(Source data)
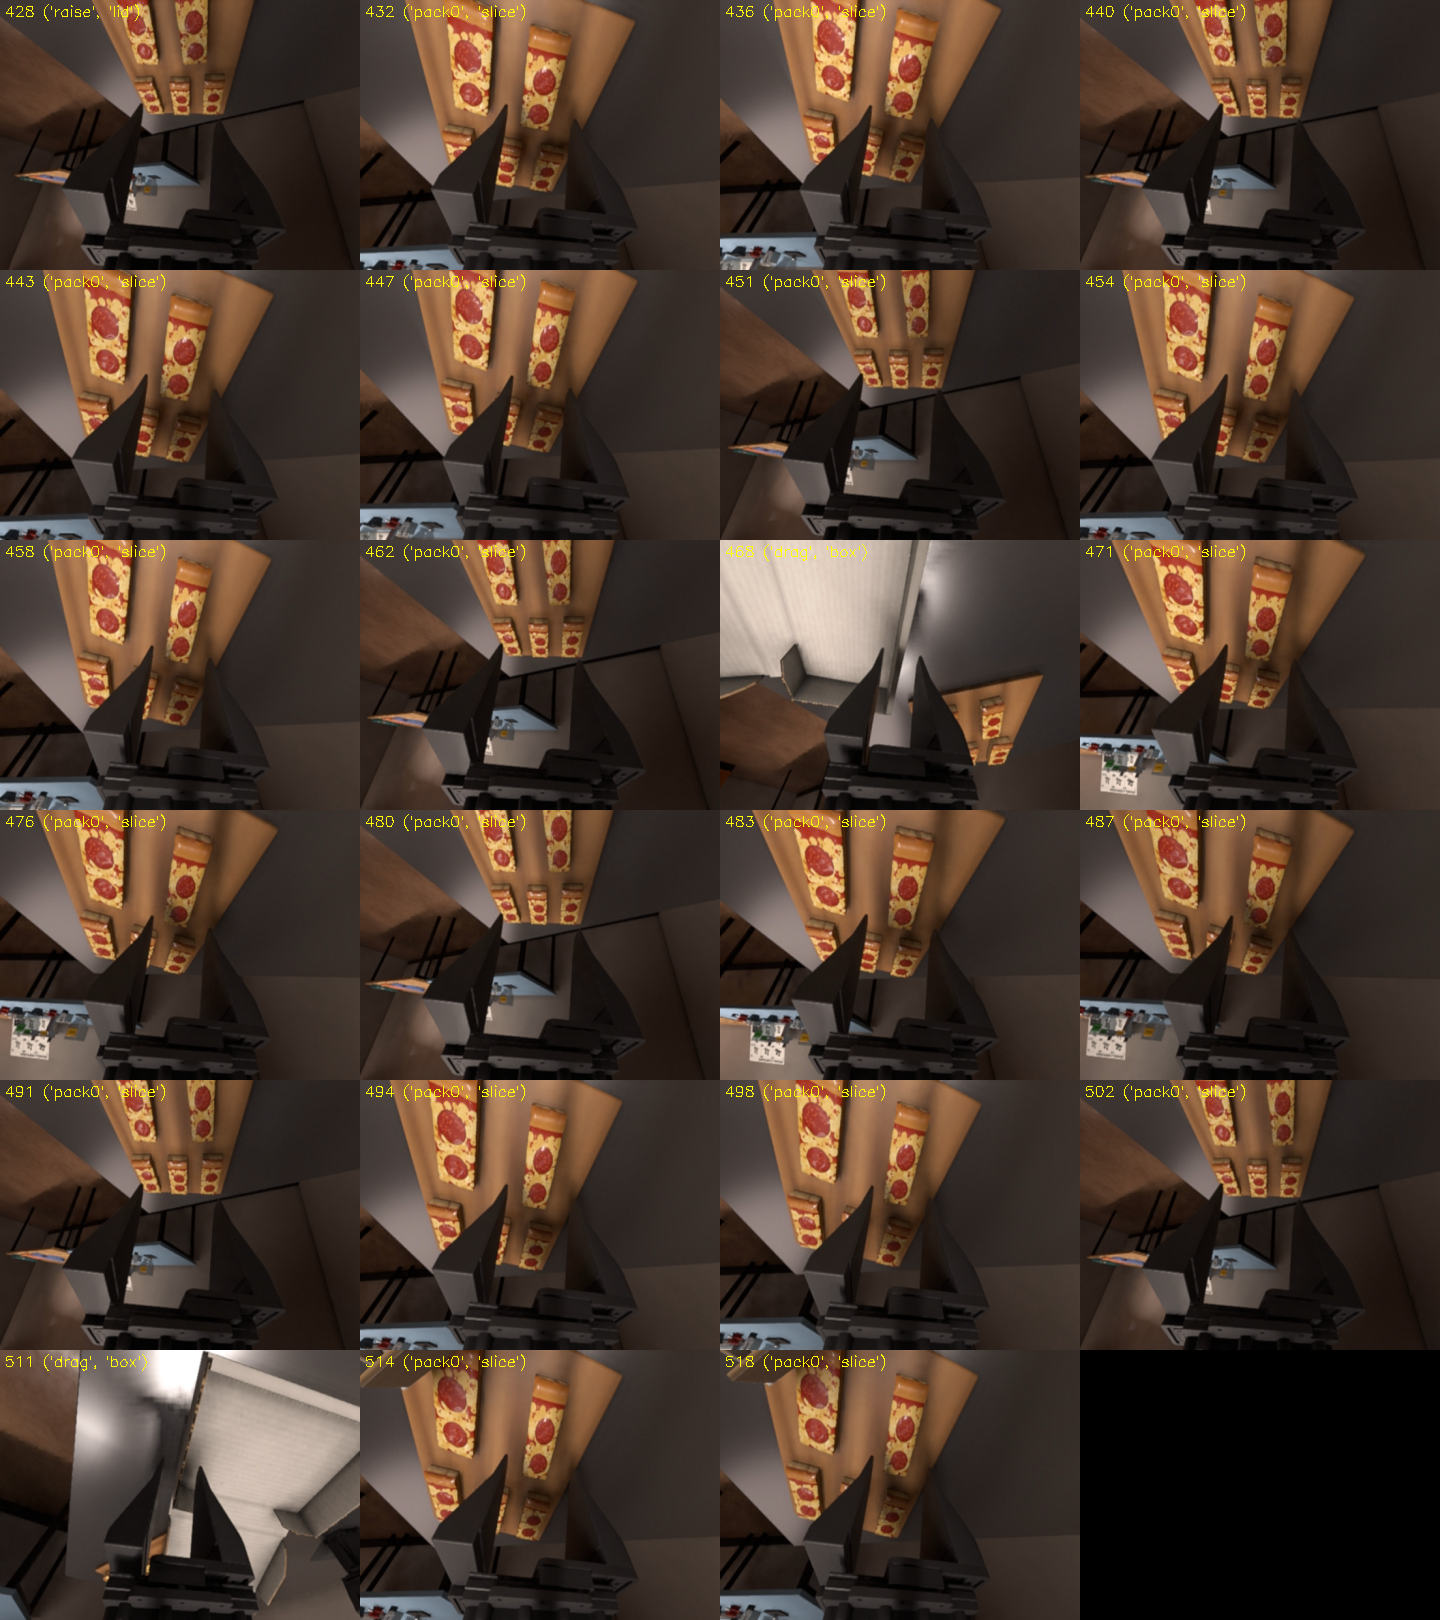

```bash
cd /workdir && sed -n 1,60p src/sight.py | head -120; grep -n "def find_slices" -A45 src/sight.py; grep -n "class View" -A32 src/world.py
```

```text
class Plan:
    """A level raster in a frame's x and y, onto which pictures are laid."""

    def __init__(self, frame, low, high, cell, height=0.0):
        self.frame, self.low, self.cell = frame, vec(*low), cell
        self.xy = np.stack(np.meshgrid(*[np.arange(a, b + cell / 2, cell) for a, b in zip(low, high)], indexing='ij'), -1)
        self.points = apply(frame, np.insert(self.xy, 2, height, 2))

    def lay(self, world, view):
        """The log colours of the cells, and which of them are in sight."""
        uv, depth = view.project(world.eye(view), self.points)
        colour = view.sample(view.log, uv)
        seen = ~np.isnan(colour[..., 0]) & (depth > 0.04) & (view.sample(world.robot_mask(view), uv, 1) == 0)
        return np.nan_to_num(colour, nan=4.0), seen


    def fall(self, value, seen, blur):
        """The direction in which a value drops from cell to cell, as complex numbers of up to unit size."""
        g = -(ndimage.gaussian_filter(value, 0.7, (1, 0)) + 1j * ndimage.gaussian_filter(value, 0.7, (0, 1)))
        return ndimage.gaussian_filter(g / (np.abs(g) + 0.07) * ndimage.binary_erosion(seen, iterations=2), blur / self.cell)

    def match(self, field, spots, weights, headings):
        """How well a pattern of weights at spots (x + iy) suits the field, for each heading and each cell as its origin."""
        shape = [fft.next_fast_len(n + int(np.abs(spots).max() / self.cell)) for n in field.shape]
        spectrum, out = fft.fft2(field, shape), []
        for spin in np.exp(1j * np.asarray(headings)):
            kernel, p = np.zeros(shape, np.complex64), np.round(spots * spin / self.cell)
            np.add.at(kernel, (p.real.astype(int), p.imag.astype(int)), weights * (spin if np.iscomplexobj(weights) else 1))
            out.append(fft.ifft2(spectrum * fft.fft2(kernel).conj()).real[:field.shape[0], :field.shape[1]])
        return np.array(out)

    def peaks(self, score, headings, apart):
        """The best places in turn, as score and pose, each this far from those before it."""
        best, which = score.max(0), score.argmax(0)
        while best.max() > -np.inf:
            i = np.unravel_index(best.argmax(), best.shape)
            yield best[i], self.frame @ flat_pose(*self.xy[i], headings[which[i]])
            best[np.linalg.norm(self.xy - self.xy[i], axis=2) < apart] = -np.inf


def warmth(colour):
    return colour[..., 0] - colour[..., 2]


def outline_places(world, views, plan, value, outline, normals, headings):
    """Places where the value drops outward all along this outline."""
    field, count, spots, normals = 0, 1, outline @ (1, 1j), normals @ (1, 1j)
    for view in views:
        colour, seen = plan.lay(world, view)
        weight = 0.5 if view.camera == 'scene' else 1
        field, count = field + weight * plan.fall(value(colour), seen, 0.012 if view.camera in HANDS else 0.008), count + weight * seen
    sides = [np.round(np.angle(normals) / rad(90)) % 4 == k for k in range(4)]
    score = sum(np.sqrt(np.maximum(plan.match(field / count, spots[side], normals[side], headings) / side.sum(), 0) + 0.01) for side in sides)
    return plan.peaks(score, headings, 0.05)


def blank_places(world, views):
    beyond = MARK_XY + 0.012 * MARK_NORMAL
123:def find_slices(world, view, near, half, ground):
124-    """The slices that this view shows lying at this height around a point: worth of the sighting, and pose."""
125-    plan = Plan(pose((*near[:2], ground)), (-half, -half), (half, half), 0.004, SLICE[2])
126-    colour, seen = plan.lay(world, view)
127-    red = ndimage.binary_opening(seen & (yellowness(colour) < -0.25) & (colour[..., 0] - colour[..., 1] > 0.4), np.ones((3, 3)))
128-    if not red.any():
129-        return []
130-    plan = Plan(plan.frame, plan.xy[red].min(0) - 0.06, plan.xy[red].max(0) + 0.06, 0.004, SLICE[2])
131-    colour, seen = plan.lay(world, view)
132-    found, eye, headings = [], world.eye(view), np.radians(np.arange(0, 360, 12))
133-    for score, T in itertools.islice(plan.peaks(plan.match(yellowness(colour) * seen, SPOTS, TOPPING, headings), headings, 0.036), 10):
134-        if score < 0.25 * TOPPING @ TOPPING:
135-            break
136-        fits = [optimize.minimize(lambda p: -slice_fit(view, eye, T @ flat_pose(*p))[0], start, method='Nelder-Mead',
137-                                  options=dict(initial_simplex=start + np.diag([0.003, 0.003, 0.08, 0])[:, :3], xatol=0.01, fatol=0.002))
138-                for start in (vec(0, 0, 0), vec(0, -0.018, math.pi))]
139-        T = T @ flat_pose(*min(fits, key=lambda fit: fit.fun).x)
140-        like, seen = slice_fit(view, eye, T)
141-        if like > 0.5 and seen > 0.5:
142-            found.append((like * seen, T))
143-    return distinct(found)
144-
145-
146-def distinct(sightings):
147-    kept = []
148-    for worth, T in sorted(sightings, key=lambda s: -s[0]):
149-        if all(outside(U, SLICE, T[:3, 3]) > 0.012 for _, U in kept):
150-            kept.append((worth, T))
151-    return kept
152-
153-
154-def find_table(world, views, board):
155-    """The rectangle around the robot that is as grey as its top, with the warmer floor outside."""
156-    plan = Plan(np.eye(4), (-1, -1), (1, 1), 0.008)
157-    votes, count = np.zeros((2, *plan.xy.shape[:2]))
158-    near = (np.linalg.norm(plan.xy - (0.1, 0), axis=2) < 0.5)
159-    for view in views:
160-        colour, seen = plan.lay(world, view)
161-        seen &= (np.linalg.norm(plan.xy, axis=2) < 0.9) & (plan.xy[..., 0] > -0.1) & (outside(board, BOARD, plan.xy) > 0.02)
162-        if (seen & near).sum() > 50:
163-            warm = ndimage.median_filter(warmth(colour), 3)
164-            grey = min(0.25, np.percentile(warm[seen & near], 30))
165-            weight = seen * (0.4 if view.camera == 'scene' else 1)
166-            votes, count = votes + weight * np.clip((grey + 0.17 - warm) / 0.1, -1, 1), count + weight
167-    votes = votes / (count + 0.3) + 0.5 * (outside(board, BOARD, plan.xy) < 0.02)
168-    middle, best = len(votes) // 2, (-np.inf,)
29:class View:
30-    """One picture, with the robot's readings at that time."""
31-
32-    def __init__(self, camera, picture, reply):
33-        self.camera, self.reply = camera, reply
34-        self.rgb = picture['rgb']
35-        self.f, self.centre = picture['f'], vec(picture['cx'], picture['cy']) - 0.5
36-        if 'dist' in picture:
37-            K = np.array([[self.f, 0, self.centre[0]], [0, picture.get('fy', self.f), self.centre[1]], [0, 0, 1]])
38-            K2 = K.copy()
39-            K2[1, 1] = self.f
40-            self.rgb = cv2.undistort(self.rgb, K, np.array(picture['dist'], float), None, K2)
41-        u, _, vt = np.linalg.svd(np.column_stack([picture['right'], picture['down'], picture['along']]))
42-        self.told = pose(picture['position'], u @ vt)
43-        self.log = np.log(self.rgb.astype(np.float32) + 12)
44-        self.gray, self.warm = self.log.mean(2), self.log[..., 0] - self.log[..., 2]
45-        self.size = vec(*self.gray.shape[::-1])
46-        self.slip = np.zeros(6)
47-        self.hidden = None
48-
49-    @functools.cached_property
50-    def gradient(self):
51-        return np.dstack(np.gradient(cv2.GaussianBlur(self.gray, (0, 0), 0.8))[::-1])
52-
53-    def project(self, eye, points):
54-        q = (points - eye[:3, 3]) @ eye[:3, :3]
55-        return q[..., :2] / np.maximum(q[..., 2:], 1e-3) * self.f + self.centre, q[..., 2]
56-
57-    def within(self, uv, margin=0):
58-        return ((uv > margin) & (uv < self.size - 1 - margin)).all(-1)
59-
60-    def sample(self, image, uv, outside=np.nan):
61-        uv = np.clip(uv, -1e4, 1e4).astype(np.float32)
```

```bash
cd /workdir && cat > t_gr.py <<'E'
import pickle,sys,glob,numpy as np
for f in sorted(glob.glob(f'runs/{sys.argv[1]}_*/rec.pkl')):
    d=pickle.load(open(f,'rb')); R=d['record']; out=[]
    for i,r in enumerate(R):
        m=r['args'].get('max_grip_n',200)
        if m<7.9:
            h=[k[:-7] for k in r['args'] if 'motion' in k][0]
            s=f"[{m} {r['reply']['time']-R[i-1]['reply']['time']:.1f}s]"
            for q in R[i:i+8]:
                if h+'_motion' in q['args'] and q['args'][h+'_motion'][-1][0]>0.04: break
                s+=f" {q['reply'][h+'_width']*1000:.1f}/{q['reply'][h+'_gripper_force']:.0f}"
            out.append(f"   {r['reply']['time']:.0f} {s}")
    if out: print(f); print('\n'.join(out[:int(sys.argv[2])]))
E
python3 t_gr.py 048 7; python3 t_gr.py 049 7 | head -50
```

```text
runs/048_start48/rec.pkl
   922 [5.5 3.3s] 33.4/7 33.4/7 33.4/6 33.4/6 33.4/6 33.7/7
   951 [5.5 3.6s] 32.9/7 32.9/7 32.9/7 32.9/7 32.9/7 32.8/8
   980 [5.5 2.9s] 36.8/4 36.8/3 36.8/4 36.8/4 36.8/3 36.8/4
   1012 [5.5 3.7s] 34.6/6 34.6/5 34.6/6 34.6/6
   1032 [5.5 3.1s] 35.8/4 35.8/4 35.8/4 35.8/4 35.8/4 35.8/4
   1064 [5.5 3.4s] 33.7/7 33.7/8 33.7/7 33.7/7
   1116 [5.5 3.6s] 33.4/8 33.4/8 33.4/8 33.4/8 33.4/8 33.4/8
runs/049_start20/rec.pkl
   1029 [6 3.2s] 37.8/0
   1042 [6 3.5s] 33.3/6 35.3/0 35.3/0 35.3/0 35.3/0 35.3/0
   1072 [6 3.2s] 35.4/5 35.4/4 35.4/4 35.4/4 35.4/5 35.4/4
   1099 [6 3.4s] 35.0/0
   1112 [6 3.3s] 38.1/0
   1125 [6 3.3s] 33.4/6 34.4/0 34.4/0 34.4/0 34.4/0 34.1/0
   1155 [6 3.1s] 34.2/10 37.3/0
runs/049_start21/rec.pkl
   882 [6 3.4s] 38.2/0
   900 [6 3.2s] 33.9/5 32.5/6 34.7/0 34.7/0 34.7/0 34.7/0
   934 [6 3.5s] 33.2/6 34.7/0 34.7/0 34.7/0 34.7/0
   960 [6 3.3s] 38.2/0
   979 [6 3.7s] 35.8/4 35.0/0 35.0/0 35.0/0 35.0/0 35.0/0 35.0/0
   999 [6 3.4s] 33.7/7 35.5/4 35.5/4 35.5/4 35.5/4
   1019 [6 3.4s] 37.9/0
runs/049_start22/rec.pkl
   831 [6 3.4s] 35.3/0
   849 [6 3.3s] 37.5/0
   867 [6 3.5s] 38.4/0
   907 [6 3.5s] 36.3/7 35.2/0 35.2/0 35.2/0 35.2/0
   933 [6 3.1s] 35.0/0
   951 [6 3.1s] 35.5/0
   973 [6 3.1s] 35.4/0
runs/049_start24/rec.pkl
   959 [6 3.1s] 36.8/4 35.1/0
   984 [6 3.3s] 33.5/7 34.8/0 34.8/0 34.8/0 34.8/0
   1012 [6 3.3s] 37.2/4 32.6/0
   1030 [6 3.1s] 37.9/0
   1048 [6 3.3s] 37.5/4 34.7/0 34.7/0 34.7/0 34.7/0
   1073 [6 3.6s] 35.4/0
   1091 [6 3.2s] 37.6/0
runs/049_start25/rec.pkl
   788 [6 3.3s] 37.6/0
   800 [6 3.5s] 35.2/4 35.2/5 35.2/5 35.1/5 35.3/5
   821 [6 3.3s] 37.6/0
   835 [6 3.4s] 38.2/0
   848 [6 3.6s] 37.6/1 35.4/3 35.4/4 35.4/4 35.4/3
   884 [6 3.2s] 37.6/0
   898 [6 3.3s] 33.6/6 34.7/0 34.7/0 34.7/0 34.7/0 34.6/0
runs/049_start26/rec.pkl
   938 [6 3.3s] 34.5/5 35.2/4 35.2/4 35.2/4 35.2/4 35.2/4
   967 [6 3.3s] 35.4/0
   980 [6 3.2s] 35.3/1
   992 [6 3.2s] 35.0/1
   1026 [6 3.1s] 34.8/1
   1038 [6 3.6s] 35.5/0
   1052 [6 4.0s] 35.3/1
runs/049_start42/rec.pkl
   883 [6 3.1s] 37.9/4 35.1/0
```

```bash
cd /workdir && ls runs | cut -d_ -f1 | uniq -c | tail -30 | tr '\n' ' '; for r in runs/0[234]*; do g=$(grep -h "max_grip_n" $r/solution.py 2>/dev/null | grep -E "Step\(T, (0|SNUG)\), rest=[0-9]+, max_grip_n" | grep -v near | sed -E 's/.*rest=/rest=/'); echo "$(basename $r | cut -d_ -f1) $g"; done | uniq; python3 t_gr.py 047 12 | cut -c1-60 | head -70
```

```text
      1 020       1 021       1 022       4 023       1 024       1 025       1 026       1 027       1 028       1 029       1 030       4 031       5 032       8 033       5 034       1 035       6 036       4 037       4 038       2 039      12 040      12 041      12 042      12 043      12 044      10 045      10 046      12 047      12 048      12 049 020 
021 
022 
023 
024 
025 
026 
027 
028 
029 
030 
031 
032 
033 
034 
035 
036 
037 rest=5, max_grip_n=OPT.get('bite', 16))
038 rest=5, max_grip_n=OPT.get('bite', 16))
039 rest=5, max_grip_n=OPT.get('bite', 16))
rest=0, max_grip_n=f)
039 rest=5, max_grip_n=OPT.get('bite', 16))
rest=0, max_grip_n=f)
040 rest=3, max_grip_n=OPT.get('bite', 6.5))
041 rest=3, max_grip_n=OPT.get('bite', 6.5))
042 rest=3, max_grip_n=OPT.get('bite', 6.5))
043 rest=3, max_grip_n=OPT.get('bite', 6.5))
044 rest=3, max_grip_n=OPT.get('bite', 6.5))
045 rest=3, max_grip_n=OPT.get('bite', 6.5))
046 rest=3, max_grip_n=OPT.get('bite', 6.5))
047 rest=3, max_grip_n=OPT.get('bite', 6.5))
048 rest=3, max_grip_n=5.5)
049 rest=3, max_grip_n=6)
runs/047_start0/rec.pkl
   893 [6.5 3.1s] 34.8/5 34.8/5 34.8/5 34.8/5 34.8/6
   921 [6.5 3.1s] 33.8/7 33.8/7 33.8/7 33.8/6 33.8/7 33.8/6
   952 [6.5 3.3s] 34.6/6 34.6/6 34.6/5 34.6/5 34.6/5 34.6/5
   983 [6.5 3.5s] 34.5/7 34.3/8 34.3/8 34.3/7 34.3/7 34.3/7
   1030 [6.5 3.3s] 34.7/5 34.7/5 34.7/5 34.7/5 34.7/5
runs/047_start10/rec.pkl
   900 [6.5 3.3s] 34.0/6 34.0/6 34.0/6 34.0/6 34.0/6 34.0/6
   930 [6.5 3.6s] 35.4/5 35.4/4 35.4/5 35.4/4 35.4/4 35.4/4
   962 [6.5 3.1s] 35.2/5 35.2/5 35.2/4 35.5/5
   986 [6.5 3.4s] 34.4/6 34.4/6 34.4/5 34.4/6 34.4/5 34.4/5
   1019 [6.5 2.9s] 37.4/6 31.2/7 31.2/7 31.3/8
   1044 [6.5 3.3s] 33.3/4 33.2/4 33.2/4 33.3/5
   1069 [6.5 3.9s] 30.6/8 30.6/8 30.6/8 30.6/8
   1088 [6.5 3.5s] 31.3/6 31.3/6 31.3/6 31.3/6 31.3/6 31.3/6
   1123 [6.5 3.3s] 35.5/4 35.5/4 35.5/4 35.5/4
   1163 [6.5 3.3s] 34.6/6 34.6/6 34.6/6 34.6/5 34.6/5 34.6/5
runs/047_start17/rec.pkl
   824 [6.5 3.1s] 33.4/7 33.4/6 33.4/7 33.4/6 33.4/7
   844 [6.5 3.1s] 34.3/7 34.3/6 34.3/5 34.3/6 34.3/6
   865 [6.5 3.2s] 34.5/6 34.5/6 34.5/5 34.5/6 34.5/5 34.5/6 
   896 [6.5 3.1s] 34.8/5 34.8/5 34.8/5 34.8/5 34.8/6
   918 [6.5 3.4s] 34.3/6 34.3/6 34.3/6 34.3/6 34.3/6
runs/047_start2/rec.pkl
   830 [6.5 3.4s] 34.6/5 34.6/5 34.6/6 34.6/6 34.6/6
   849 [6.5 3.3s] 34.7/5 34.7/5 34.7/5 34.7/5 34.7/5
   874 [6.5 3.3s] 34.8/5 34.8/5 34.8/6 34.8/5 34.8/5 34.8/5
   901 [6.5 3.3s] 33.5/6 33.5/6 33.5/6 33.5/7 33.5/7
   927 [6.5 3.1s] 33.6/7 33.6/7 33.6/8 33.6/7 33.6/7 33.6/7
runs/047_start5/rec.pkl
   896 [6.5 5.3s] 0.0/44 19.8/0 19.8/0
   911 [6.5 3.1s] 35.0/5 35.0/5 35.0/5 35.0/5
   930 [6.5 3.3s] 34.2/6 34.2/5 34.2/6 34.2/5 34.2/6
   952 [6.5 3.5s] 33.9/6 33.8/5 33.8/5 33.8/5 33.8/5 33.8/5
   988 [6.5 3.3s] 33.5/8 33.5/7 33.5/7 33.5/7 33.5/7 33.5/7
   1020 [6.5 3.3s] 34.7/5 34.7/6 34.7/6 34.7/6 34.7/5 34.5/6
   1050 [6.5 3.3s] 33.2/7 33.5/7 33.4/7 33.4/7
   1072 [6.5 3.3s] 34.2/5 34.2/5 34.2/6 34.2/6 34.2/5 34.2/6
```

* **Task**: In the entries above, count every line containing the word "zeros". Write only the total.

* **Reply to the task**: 3